Foo Fighters/Motörhead/The Strokes; Hyde Park, London, Saturday, June 17/Lancashire Country Cricket

Grohl and co reign supreme, as Monsters Of Rock set alight The Strokes’ skinnny ties

Despite the millions of albums he’s sold, despite the magazine covers he and his cocaine-white teeth have featured on, despite the countless gold and platinum discs he thumped the tubs for or screamed and crooned over, it’s always nice to see a rock star look amazed. This evening there are 85,000 people staring back at Dave Grohl and Foo Fighters, and no matter how hard he tries, he can’t quite believe it. “When they asked us to play Hyde Park I was, like, ‘Wait! Isn’t that place huge?’” he says. “But I thought, ‘Well if we get 30,000 people, it’ll still be the biggest show we’ve ever played.’”

If you needed proof of the enduring appeal of Foo Fighters, sometimes perceived as nothing more than an “ordinary band”, then look no further. But first, we’ve support band (support band!) Motörhead to entertain us – a group who’ve never really needed to fear the ‘ordinary’ tag.
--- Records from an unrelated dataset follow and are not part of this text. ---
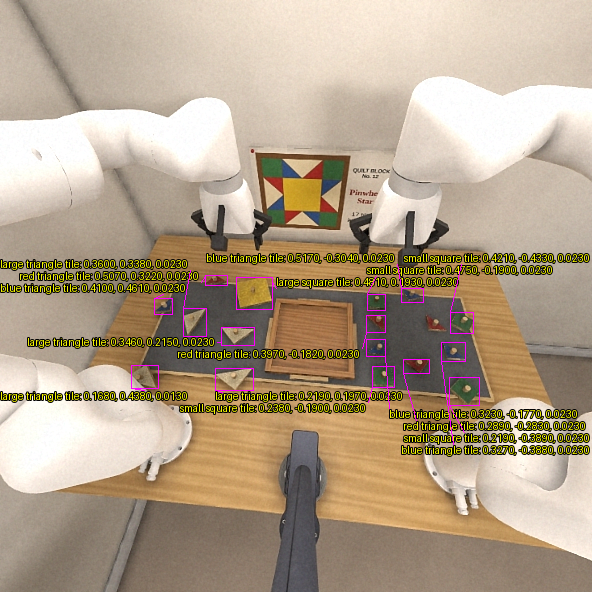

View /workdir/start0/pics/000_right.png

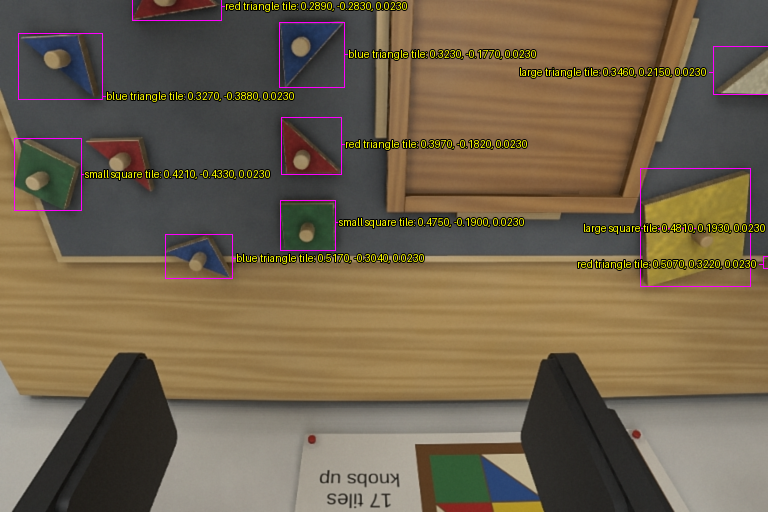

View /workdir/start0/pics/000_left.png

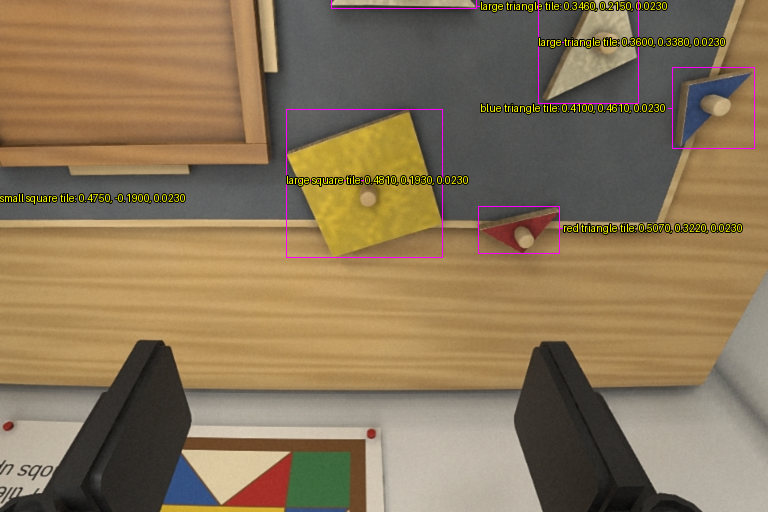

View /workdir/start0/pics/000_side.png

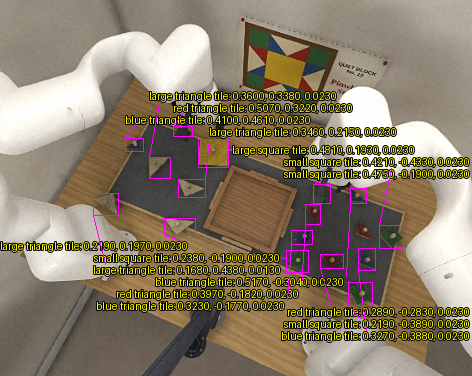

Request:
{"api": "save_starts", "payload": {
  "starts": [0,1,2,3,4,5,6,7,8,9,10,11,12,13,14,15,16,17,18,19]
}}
Lemmy once said that if Motörhead moved in next door to you, your lawn would die. Today, at 6.15pm, the (barely) Living Legend strides onstage wearing black sunglasses and a black shirt, holding a Rickenbacker bass and smoking a Marlboro red. He drinks his Jack Daniel’s neat and dyes his hair. Ask yourself this – are you going to be as cool as this when you’re in your sixties? Thought not. The first song Motörhead play today is called ‘Doctor Rock’, and the last song they play (‘Overkill’) begins with the lyric, “The only way to feel the noise is when it’s good and loud”. The Zutons, this ain’t. Toward the end they throw in ‘Ace Of Spades’, the one song that everyone likes, and the park goes insane.
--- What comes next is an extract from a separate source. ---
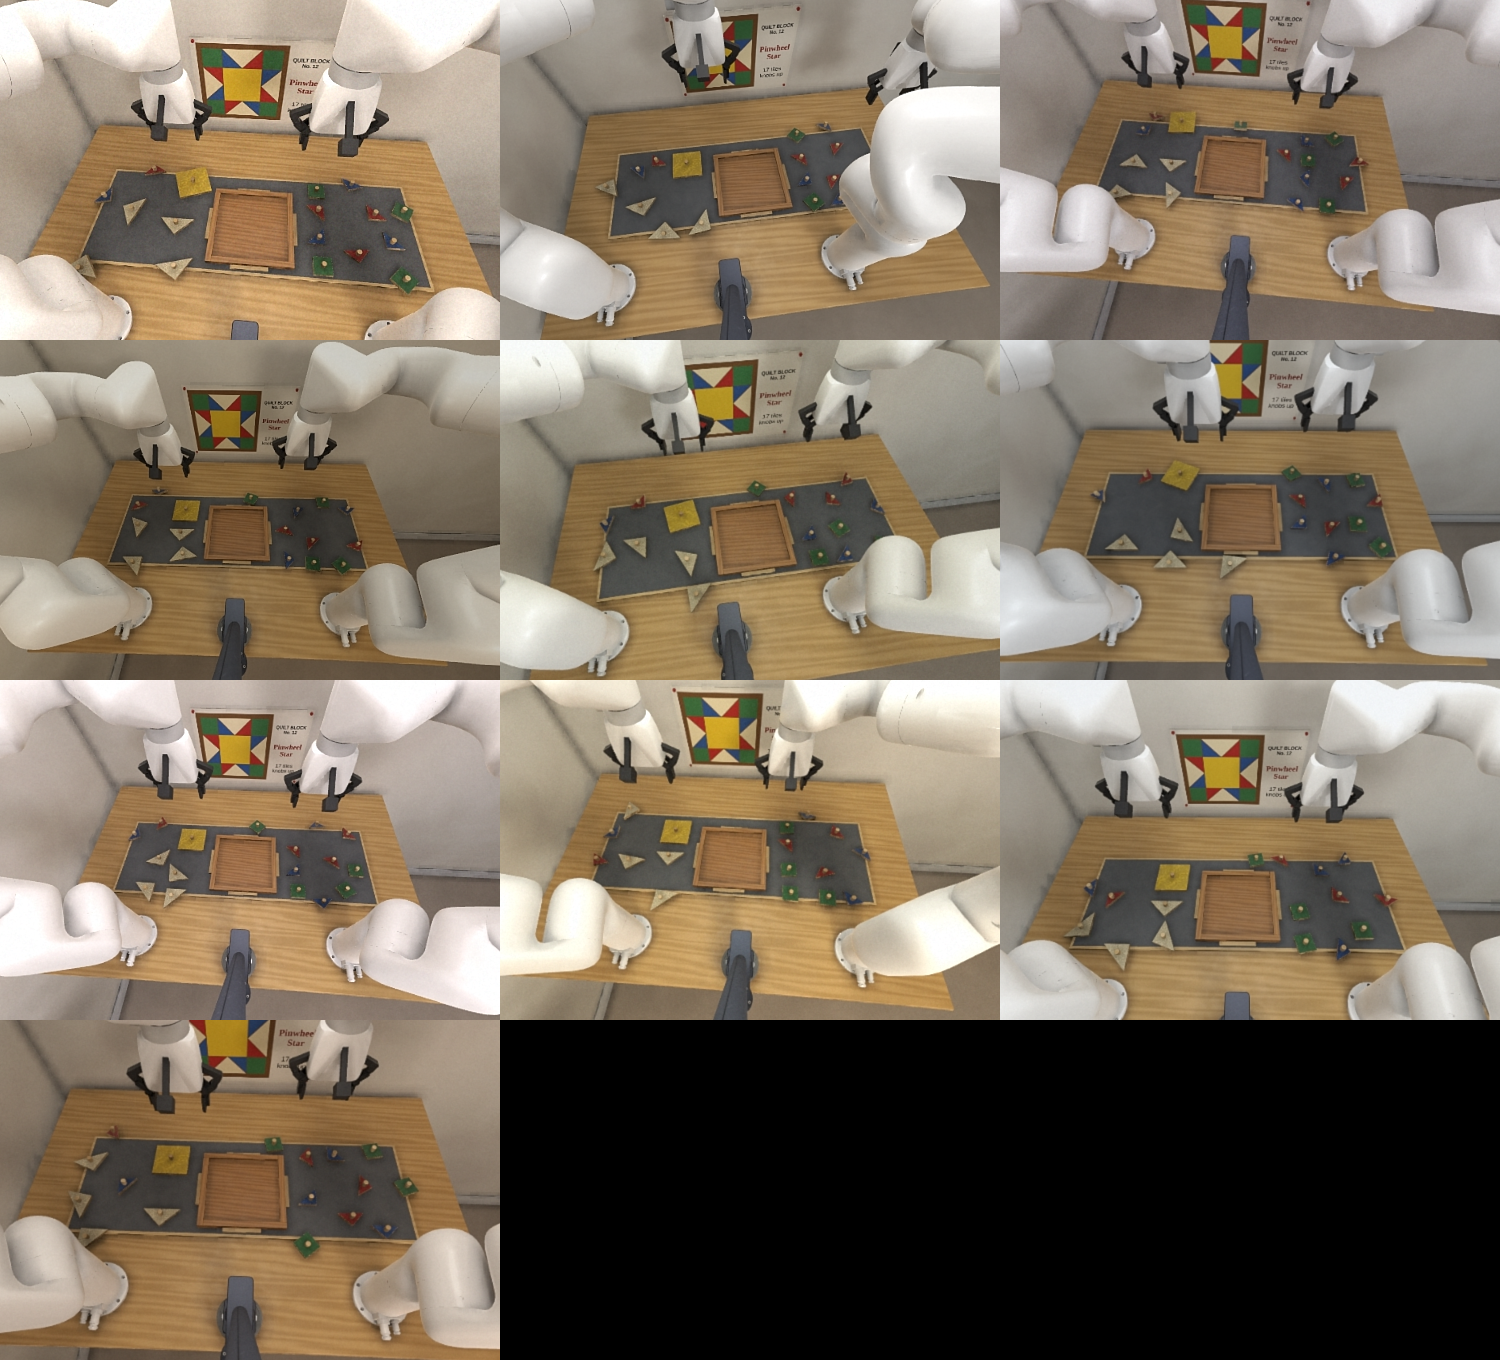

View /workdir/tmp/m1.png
Like all great stadium acts, Foo Fighters use such an incendiary warm-up as a marker – not of what they’ve got to match, but of what they’ve got to beat. And during their set, you become truly amazed by how many songs you know – songs as irresistibly cute and immediate as ‘Breakout’, ‘All My Life’, ‘Monkey Wrench’, ‘Best Of You’ and ‘Learn To Fly’. They pull Lemmy up for a run-through of ‘Shake Your Blood’ (from Grohl’s metal side-project, Probot) and, bizarrely, Queen’s Roger Taylor for a climactic shakedown of ‘Tie Your Mother Down’. At a blush over 90 minutes the set might be a touch short, but in terms of intensity Foo Fighters have got this thing down pat.
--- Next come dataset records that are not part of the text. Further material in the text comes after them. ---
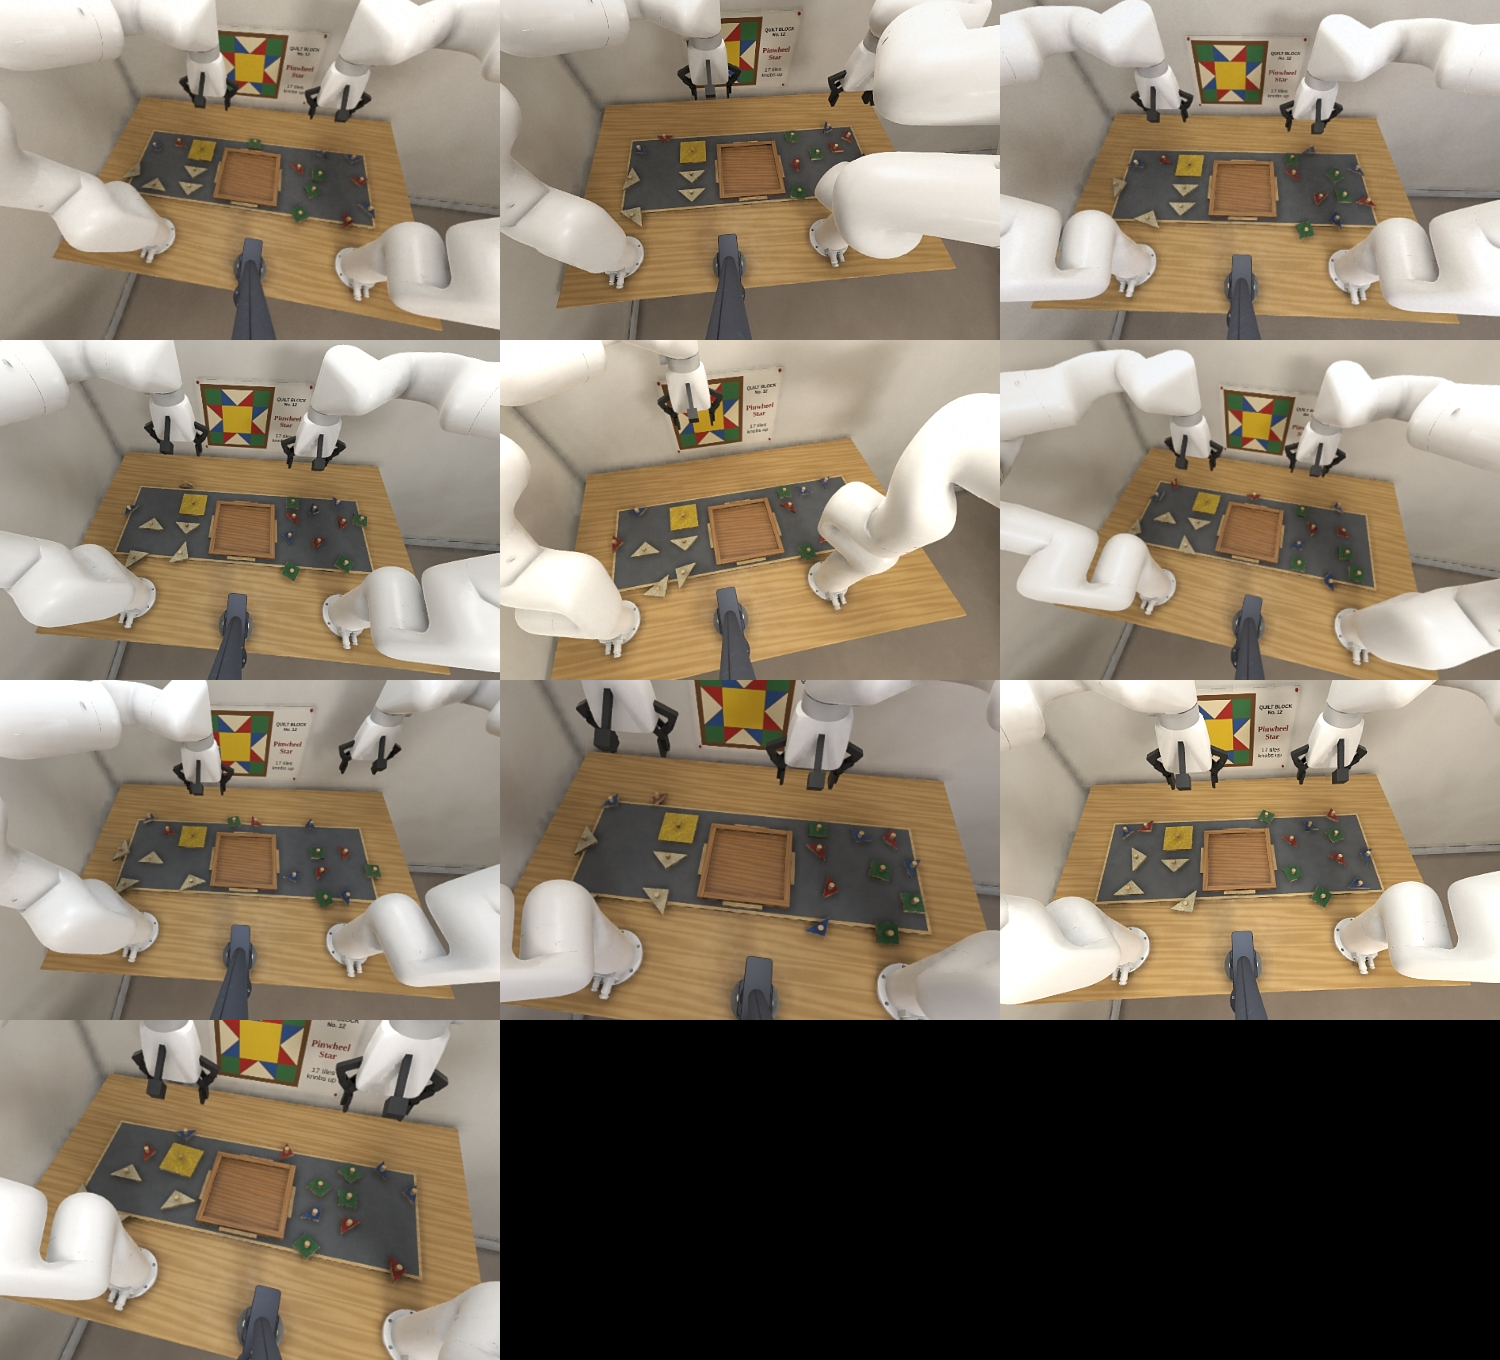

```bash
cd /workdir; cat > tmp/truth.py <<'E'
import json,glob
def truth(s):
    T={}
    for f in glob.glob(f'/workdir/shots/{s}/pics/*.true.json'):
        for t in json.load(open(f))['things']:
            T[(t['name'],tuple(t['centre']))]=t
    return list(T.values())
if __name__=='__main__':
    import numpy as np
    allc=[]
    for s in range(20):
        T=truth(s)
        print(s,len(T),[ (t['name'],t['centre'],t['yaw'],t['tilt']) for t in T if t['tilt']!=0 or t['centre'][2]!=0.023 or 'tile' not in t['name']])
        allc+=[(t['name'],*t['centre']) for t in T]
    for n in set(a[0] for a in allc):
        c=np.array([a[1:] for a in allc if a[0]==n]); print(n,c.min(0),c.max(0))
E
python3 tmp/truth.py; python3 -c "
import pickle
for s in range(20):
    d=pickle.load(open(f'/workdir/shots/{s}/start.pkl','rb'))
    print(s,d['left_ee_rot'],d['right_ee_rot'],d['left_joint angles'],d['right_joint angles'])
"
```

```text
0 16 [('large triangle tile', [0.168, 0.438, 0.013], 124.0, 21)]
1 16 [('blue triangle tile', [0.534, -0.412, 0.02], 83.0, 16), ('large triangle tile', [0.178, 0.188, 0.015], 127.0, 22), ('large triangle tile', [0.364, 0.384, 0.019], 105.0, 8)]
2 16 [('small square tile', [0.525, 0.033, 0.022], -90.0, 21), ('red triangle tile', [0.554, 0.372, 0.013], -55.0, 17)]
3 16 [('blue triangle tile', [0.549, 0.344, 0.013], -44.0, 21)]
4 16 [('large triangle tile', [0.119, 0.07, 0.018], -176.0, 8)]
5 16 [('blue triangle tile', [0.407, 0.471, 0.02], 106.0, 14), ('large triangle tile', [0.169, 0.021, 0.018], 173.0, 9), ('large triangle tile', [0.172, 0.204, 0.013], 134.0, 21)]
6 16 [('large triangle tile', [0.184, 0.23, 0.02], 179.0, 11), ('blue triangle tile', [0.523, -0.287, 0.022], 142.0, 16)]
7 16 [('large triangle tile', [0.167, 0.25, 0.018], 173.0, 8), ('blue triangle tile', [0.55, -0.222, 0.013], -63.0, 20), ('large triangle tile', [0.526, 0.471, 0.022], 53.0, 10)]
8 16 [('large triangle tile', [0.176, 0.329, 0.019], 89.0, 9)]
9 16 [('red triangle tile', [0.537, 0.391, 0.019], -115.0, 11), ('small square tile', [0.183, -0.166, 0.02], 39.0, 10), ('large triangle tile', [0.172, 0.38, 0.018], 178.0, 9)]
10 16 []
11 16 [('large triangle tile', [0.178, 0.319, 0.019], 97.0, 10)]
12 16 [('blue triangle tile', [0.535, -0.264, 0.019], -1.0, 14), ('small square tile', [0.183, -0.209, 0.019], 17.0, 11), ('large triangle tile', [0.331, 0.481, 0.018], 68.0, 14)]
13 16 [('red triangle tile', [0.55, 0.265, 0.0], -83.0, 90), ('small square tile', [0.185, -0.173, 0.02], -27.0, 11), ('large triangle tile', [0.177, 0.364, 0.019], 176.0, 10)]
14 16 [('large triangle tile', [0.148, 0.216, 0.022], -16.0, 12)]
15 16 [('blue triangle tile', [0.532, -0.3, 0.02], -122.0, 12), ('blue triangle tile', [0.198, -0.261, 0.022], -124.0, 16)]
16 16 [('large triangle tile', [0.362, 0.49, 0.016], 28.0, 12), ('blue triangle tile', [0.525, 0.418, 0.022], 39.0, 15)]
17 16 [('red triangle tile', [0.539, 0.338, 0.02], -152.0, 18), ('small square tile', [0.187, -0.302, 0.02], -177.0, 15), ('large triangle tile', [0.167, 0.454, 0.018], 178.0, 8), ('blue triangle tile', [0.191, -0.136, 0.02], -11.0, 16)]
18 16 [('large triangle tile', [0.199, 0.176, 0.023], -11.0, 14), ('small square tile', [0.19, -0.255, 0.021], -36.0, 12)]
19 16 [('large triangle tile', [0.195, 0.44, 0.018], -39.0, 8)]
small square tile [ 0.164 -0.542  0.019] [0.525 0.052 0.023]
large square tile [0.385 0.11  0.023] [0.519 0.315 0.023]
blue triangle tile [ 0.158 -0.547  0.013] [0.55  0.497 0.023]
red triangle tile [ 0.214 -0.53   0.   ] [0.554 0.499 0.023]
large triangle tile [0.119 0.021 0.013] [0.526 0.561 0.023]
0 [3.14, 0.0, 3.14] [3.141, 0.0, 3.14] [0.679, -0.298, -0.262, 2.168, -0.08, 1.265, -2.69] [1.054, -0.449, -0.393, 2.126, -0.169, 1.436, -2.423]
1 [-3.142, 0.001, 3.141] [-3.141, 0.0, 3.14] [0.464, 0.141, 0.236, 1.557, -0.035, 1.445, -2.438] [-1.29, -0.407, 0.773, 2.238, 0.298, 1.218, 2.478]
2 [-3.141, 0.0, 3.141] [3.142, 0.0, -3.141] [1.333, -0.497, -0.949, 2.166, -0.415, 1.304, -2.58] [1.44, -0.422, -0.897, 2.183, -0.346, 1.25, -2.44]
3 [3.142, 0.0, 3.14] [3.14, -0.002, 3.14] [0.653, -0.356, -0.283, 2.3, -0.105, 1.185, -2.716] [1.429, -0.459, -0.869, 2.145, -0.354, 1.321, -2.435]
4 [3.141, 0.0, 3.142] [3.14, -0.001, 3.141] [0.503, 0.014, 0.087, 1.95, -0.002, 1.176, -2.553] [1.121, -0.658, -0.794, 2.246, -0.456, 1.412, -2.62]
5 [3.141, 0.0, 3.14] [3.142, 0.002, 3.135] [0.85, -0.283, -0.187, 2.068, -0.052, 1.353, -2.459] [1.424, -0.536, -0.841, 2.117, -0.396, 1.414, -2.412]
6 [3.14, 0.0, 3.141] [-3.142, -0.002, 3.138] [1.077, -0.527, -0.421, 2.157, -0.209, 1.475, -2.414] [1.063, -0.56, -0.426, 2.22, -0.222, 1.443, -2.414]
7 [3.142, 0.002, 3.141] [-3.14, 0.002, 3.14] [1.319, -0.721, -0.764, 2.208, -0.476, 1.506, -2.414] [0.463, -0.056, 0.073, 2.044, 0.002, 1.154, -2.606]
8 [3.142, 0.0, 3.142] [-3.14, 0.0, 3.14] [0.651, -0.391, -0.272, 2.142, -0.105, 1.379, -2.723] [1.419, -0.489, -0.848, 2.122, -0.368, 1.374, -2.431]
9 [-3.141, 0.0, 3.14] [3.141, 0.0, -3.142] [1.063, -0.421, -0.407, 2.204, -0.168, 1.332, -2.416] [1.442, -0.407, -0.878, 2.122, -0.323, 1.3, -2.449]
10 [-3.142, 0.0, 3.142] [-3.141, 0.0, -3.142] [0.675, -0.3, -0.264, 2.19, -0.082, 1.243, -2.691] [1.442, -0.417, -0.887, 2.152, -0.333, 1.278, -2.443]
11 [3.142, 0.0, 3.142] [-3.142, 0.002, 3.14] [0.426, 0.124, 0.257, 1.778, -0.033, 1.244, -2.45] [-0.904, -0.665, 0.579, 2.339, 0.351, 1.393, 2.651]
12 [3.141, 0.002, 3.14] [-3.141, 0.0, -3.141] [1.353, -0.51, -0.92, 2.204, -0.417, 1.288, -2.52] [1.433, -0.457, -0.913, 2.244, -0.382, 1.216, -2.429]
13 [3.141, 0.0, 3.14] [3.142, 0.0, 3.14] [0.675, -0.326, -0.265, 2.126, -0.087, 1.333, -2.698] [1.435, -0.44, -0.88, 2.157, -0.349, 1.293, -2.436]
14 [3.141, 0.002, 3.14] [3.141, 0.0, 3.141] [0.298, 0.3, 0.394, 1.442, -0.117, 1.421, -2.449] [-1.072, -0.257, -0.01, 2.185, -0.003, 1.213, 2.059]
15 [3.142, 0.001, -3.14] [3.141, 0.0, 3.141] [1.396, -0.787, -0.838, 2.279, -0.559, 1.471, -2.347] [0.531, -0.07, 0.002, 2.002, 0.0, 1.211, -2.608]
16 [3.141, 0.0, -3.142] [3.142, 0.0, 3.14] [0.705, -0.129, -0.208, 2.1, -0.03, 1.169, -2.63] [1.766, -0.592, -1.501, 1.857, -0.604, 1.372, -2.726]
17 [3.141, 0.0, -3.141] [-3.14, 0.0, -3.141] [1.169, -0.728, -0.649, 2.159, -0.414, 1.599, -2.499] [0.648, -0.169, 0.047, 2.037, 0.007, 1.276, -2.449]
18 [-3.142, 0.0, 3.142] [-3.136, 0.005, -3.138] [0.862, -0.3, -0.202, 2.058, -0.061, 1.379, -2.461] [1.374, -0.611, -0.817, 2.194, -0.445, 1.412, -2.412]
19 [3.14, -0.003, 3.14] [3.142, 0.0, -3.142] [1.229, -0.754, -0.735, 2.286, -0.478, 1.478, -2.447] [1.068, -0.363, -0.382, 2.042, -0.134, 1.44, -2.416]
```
When they hit Manchester for the following night’s show, they’re even more geed up. Sadly, The Strokes’ support slot doesn’t contain any of Motörhead’s feral force. “Tell us who you are then,” heckles one fool in a bucket-hat to NME’s left as the band saunter onstage. Judging by the gentle ripples of applause that greet openers ‘Heart In A Cage’ and ‘Red Light’, most of the crowd have mistakenly turned up expecting to hear the creak of leather on willow rather than witness two of rock’s heavyweights slugging it out. Not that it’s really a fair fight; for most of The Strokes’ set the PA sounds as though it’s been fed through the murky ship canal nearby, leaving Nick Valensi’s metal solos on the tracks plucked from ‘First Impressions Of Earth’ sounding distinctly blunted and Jules’ vocals far too low in the mix.

They don’t seem overly vexed, instead delivering a set of typical poise, verve and controlled passion. “Let the good times roll,” deadpans Jules before a thunderous ‘Vision Of Division’ sees them overcome the technical glitches, while a rasping ‘Last Nite’ sees the front form a moshpit. Job done, they depart with the traditional ‘Take It Or Leave It’ and with Jules promising us the Foos will “melt our faces off”.

Which is more likely now those roadie wags have retrieved the amp cables from the canal – where The Strokes sounded murky, Foo Fighters, resplendent with fireworks, lasers and five-minute Led-Zep drum solos, are mighty; where Jules was sullen, barely raising his voice above a mumble, Dave Grohl is in invincible stadium-cliché mode, insisting that last night’s Hyde Park outing with Queen “sucked”, indulging in massive guitar masturbation on a huge ramp, stretching out into the crowd, and even offering to buy everyone a drink. Oh, and they also find time to rattle out a career-spanning greatest hits karaoke set – from ‘Everlong’ to a brilliantly raging ‘Stacked Actors’ – that’s impossible not to get swept along by. Biggest band on the planet? Very possibly. Face-melting? Maybe not. Heart-swelling? Without a doubt.